Stacks: One Codebase, Multiple Environments
# Create a staging stack
pulumi stack init staging
pulumi config set instanceType t3.small
# Switch back to dev
pulumi stack select dev
Each stack gets its own state and config, and deploys independently. It replaces the painful pattern of copy-pasting Terraform directories per environment — something every team eventually regrets.
Deploying and Verifying
Preview Before Applying
Always run a preview first:
pulumi preview
Similar to terraform plan, this shows exactly what Pulumi will create, update, or destroy — with property-level diffs, not just resource names.
Deploy
pulumi up
Pulumi prompts for confirmation, then applies. Output looks like:
Updating (dev):
Type Name Status
+ pulumi:pulumi:Stack my-infra-dev created
+ aws:ec2:SecurityGroup web-sg created
+ aws:ec2:Instance web-server created
Outputs:
publicIp: "54.123.45.67"
publicDns: "ec2-54-123-45-67.ap-northeast-1.compute.amazonaws.com"
Resources:
+ 3 created
Duration: 42s
Check Stack Outputs
pulumi stack output publicIp
# 54.123.45.67
pulumi stack output --json
# { "publicDns": "...", "publicIp": "54.123.45.67" }
View the Resource Graph
Pulumi Cloud’s free tier gives you a visual resource graph, deployment history, and per-update diffs. Prefer keeping state in your own infrastructure? Point it at an S3 bucket:
pulumi login s3://your-state-bucket
Tear Down
pulumi destroy
Cleans up everything tracked in the stack’s state. No orphaned resources from forgotten console clicks.
Unit Testing Infrastructure
Because it’s TypeScript, you can write proper unit tests. Pulumi’s testing SDK lets you mock resource outputs without touching real AWS:
npm install --save-dev @pulumi/pulumi mocha ts-node @types/mocha
// infra.test.ts
import * as pulumi from "@pulumi/pulumi";
pulumi.runtime.setMocks({
newResource: (args) => ({ id: `${args.name}-id`, state: args.inputs }),
call: (args) => ({ outputs: {} }),
});
describe("S3 Bucket", () => {
it("should have versioning enabled in production", async () => {
const infra = await import("./index");
// Add assertions here
});
});
Running mocha against your infrastructure code catches configuration bugs before anything touches a real account. That alone has saved me more than a few Friday afternoon incidents.
Where to Go From Here
The patterns above handle the majority of day-to-day IaC work. Once you’re comfortable, a few areas are worth exploring next:
- Pulumi Component Resources: build reusable infrastructure packages (a “VPC module” as a TypeScript class)

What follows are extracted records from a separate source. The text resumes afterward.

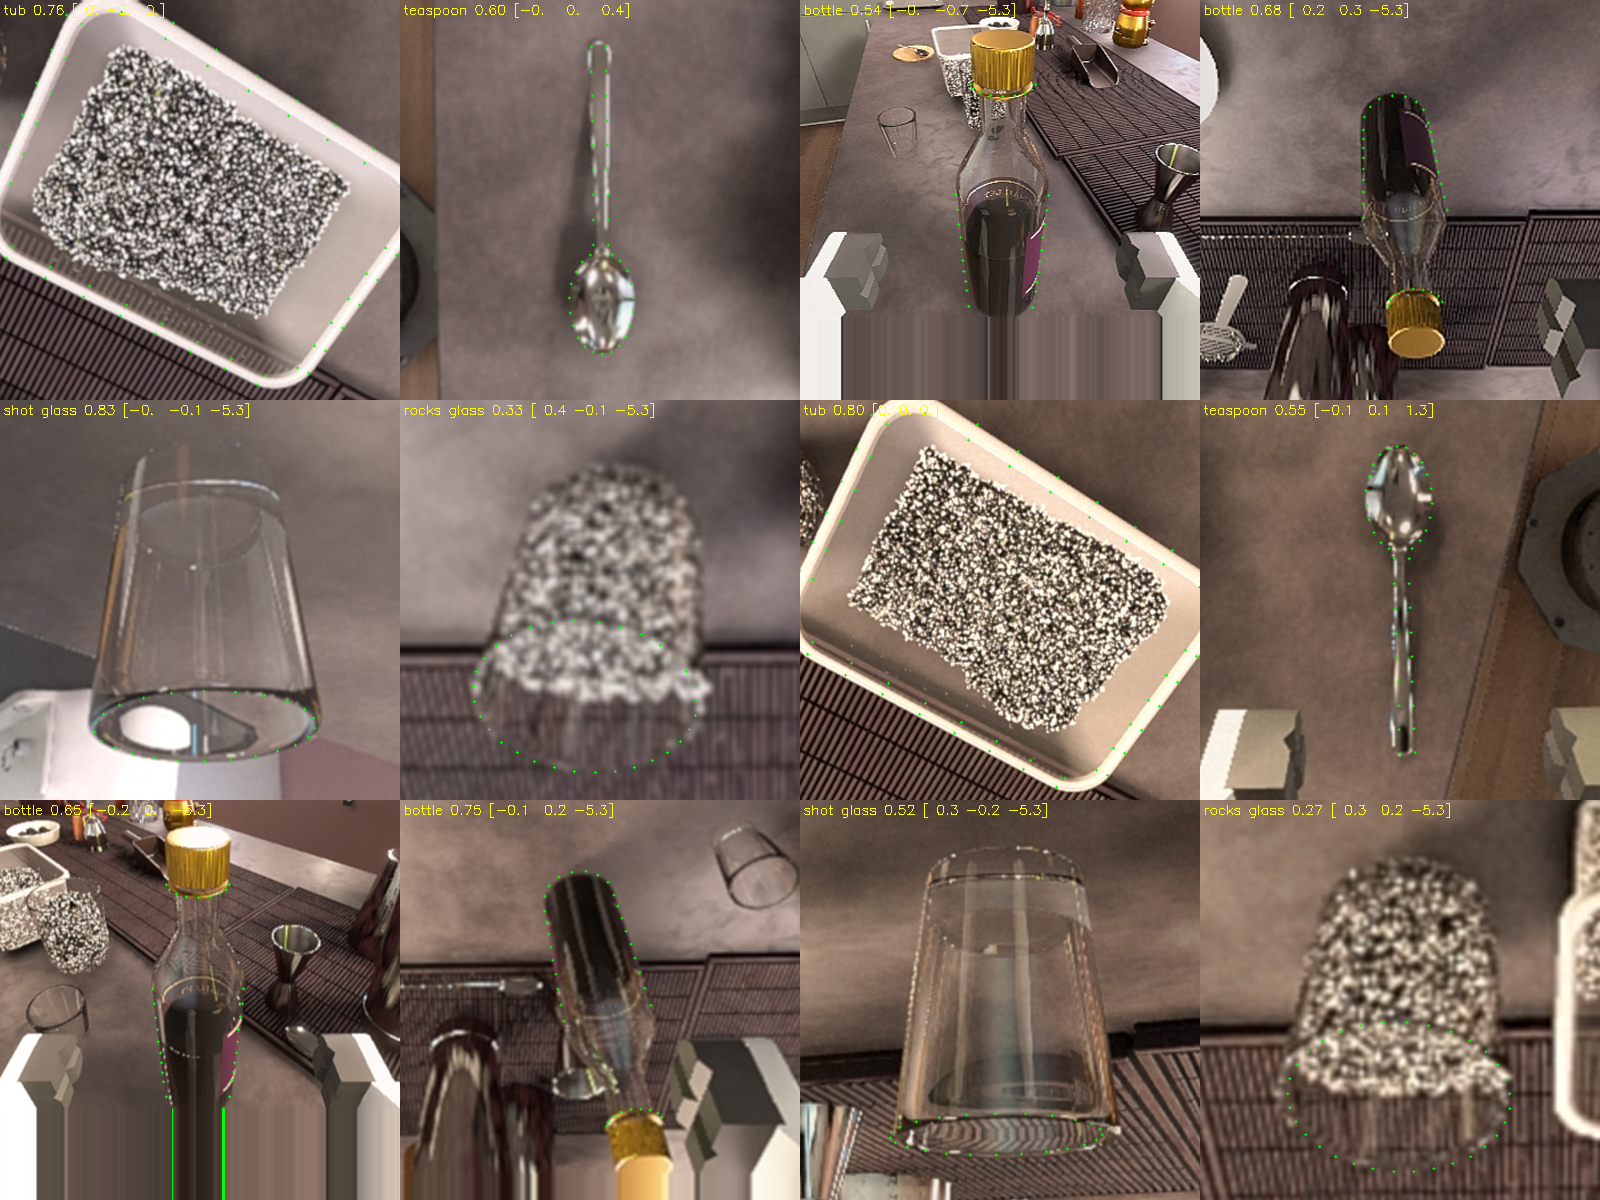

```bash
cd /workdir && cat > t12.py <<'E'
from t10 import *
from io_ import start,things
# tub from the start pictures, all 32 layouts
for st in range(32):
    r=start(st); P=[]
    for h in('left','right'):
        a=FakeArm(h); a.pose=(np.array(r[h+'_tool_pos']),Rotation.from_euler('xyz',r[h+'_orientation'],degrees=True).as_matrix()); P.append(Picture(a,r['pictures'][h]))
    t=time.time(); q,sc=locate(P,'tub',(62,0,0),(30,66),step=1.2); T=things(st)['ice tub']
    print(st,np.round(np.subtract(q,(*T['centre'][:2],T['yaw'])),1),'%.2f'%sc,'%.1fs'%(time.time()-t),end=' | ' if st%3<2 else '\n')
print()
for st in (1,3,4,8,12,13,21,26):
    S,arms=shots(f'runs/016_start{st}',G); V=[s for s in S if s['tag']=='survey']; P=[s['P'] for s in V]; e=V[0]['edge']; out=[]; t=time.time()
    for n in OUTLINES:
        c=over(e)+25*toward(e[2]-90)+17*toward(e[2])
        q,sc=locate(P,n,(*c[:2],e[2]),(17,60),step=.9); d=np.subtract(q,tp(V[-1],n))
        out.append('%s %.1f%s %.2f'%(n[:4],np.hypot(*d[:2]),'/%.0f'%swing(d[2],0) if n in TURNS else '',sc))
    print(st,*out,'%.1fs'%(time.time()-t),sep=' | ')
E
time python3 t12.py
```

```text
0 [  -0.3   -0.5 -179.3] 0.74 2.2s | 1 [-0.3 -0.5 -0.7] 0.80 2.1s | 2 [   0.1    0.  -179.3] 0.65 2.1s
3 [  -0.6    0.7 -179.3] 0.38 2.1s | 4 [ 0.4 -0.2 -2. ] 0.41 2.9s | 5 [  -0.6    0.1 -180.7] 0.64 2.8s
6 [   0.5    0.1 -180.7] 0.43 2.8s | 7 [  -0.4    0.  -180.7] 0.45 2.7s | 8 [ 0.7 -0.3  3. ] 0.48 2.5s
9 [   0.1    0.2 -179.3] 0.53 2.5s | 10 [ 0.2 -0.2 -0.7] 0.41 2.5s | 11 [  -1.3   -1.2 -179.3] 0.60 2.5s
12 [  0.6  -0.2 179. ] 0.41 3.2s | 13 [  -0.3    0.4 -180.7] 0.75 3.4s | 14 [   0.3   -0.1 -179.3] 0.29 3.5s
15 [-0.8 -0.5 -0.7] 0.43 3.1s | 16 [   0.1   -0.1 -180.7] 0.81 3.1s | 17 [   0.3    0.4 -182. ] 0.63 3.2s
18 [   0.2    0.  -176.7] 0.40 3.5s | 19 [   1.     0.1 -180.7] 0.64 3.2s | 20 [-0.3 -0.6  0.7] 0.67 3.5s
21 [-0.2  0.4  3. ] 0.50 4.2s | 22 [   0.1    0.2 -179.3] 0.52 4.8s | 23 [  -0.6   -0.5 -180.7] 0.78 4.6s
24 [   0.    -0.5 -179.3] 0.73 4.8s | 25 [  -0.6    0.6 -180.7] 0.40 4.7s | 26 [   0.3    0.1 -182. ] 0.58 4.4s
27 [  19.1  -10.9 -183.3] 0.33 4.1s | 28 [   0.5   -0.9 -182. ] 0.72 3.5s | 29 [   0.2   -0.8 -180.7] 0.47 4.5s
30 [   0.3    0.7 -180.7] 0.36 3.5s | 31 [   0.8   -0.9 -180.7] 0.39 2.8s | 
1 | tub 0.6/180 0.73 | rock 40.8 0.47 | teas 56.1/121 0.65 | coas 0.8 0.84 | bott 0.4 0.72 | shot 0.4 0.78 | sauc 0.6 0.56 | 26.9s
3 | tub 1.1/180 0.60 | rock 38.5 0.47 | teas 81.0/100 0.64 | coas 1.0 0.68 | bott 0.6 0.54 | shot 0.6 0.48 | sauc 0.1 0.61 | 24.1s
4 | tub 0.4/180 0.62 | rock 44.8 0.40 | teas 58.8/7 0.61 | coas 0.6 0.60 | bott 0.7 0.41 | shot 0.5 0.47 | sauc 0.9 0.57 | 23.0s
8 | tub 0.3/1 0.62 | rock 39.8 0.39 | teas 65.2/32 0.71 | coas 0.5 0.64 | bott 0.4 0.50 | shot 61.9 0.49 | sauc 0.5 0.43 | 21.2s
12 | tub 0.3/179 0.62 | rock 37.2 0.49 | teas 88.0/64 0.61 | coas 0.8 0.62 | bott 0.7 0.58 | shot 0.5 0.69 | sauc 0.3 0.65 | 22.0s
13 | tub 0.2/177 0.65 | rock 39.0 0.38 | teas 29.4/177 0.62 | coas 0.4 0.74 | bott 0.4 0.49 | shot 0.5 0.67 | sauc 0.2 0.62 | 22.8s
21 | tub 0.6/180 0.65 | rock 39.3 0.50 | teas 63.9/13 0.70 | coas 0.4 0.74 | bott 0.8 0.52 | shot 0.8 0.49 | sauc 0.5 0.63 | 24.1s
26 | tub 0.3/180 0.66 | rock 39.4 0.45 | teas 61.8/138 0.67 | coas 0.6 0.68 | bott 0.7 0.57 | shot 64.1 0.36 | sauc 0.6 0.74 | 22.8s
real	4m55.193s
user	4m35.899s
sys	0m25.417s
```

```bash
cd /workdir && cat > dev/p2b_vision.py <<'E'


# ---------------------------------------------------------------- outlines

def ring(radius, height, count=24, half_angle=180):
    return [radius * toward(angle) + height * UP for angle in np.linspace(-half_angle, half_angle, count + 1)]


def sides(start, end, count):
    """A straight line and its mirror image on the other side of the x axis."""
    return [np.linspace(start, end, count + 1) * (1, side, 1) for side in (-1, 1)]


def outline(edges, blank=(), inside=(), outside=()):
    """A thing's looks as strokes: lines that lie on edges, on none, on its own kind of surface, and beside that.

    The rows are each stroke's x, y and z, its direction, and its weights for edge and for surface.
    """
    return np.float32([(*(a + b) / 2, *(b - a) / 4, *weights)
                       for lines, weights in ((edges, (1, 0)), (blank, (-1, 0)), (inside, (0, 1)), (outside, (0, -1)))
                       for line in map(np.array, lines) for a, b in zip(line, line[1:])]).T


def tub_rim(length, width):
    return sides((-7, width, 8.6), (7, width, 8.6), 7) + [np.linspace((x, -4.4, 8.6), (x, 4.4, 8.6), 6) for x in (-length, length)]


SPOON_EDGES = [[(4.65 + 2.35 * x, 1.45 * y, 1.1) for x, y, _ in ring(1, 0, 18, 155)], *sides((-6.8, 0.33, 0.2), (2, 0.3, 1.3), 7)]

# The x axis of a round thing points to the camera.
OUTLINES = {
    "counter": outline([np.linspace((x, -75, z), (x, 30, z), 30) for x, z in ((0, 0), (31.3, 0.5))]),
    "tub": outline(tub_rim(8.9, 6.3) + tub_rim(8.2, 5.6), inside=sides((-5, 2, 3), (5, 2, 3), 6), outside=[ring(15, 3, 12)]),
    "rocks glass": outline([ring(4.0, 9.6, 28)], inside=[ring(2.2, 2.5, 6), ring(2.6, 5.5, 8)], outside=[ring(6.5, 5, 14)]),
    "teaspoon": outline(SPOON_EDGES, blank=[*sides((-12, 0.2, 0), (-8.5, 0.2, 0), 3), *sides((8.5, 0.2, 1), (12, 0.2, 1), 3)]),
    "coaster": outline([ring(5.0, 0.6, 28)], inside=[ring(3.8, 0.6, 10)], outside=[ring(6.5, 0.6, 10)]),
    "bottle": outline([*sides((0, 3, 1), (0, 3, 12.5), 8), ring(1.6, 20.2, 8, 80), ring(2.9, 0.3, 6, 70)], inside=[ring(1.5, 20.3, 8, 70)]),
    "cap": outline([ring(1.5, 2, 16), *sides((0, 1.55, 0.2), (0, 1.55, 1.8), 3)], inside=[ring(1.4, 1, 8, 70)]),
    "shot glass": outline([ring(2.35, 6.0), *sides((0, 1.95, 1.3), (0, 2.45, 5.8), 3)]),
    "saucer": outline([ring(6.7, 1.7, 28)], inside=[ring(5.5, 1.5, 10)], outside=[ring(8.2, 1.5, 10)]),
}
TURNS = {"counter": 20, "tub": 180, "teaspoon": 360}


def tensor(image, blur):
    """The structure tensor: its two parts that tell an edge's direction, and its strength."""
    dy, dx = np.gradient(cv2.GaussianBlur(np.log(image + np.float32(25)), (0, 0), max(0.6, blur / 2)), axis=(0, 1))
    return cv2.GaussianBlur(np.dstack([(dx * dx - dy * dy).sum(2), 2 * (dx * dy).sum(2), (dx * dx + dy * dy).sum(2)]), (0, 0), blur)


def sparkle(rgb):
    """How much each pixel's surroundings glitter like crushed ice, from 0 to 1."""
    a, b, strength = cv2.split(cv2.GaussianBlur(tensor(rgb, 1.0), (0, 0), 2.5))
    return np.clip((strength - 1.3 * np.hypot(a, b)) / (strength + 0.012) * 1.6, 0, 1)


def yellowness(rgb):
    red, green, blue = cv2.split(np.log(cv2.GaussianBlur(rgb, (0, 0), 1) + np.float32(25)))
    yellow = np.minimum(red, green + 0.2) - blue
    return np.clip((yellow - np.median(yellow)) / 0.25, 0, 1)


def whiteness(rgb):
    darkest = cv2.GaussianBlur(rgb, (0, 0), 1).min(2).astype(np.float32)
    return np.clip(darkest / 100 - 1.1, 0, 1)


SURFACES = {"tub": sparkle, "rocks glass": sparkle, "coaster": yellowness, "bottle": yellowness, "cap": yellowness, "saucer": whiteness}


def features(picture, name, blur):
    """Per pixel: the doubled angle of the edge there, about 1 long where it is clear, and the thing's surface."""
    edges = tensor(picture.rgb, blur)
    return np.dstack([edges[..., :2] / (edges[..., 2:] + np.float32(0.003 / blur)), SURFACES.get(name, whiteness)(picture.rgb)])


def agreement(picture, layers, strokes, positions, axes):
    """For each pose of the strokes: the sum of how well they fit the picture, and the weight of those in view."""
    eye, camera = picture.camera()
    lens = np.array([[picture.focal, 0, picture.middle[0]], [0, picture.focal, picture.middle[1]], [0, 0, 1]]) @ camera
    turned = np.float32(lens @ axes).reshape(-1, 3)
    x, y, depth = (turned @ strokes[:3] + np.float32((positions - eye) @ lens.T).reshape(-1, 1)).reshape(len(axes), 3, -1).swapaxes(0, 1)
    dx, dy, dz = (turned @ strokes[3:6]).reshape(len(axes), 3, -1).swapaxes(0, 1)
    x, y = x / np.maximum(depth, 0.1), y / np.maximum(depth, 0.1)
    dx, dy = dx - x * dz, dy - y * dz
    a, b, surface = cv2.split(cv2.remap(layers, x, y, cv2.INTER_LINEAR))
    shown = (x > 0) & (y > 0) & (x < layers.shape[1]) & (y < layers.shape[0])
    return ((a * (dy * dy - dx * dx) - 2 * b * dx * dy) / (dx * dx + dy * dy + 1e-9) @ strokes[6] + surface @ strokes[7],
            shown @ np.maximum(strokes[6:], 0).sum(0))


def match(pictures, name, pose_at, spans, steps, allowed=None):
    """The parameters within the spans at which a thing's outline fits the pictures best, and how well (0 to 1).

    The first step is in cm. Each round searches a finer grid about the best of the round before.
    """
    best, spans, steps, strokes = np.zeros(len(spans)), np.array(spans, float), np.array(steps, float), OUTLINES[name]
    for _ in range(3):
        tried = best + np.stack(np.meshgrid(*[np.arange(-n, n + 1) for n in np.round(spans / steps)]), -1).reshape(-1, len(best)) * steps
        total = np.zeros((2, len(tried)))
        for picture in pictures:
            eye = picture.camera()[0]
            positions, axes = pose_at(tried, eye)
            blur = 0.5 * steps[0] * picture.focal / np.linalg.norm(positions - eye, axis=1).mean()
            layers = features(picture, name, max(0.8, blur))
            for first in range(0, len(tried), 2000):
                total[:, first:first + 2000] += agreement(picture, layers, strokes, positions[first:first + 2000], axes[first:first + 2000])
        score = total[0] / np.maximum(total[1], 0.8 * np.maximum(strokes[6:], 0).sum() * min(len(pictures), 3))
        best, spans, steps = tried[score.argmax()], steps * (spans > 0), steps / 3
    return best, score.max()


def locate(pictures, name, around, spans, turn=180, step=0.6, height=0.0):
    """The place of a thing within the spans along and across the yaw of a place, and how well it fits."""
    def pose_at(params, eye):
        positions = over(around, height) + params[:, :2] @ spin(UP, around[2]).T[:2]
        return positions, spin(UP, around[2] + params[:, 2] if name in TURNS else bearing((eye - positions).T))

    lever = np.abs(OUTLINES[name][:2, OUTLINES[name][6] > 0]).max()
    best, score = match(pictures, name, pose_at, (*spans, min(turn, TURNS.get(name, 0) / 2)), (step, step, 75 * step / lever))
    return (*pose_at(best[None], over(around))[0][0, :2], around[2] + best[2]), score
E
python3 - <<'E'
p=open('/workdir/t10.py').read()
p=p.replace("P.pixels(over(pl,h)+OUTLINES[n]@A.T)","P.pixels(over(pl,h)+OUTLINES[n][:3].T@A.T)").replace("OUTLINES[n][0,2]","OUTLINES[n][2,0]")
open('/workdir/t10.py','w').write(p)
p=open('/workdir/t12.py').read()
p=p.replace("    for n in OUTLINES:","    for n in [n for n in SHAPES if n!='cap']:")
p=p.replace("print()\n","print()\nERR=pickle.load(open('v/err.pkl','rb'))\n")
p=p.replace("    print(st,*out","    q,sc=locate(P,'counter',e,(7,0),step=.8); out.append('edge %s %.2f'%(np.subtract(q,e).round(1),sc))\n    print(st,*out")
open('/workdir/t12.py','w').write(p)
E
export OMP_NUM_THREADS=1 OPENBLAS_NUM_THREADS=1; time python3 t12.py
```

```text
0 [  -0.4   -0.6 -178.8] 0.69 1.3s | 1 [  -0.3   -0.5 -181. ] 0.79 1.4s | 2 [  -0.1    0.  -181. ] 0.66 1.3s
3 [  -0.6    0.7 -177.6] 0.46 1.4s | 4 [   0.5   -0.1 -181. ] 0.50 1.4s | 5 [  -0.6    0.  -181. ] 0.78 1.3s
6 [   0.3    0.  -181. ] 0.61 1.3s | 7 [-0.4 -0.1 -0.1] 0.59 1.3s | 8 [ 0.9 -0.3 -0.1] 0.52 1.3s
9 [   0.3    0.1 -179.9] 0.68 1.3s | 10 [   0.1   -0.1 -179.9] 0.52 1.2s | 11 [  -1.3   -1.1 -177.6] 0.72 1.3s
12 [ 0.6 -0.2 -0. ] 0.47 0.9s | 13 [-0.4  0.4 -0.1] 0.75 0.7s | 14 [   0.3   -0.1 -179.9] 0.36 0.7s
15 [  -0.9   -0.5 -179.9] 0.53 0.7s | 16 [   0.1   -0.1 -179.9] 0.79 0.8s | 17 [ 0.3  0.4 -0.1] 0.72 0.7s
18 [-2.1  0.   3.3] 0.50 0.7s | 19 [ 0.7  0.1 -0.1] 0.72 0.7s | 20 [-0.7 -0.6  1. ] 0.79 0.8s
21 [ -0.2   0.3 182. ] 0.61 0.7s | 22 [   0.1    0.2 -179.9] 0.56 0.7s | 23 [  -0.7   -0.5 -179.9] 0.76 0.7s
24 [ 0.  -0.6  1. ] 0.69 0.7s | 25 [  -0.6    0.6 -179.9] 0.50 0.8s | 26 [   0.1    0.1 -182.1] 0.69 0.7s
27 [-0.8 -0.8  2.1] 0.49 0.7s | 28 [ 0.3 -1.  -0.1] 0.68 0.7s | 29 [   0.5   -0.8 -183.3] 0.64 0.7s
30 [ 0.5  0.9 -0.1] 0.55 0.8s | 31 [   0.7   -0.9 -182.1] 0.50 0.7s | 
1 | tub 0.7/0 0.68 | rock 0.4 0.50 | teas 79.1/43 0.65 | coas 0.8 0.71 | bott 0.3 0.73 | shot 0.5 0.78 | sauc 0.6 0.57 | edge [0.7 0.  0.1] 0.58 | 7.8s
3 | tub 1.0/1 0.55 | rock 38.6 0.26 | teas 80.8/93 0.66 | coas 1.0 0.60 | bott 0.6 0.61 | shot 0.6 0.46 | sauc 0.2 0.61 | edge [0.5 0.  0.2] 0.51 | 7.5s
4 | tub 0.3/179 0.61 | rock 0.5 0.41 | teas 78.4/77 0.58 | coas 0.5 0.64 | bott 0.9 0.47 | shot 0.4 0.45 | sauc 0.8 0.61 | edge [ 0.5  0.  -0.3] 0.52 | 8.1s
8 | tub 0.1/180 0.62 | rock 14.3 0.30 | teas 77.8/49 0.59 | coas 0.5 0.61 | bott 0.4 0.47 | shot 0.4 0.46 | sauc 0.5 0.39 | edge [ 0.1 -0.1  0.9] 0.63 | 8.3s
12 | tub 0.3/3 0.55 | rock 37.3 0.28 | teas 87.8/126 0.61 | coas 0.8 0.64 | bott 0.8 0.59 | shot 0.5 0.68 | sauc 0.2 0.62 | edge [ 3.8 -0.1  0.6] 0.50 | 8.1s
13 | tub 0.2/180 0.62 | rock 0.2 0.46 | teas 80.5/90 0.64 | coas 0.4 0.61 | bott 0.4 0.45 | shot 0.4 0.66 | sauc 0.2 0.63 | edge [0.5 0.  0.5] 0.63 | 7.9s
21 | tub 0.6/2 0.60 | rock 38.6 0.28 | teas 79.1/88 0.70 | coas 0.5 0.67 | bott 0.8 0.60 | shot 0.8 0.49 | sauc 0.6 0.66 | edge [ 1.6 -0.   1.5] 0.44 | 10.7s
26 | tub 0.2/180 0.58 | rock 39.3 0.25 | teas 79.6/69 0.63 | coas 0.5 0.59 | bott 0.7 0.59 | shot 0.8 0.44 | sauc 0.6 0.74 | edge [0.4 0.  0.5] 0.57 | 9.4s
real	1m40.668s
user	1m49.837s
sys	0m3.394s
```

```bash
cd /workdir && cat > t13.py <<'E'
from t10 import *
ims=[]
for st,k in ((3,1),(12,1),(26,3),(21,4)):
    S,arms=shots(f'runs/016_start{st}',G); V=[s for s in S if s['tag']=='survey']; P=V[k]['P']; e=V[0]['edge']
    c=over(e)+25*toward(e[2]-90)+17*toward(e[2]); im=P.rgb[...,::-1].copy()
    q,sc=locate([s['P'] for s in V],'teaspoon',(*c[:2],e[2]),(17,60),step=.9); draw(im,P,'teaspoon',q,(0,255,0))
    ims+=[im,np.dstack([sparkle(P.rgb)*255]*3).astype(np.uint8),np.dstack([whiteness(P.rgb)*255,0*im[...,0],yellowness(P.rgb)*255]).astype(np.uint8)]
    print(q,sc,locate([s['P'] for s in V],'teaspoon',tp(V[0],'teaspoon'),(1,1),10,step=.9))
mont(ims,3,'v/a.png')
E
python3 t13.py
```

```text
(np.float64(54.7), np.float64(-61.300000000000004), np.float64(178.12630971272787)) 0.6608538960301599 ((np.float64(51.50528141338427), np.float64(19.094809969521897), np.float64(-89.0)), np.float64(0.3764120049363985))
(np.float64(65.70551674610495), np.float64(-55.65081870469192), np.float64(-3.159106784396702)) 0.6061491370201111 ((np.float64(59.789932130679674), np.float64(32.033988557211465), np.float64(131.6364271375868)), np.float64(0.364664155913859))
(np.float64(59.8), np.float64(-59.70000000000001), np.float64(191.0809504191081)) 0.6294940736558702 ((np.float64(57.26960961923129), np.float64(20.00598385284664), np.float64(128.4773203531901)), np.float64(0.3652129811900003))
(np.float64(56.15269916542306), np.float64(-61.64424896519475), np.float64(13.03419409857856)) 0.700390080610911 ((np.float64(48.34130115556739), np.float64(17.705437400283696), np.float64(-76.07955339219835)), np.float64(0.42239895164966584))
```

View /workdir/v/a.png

- CrossWalk for AWS: higher-level AWS abstractions that bake in best practices by default
- Automation API: embed Pulumi in your own backend application to drive deployments programmatically
- Policy as Code (CrossGuard): define and enforce infrastructure rules before anything gets deployed
The switch from YAML-based tools to a real programming language is disorienting for a day or two — then something clicks. After that, going back to raw HCL or CloudFormation feels like editing XML by hand. Some things you just can’t un-learn.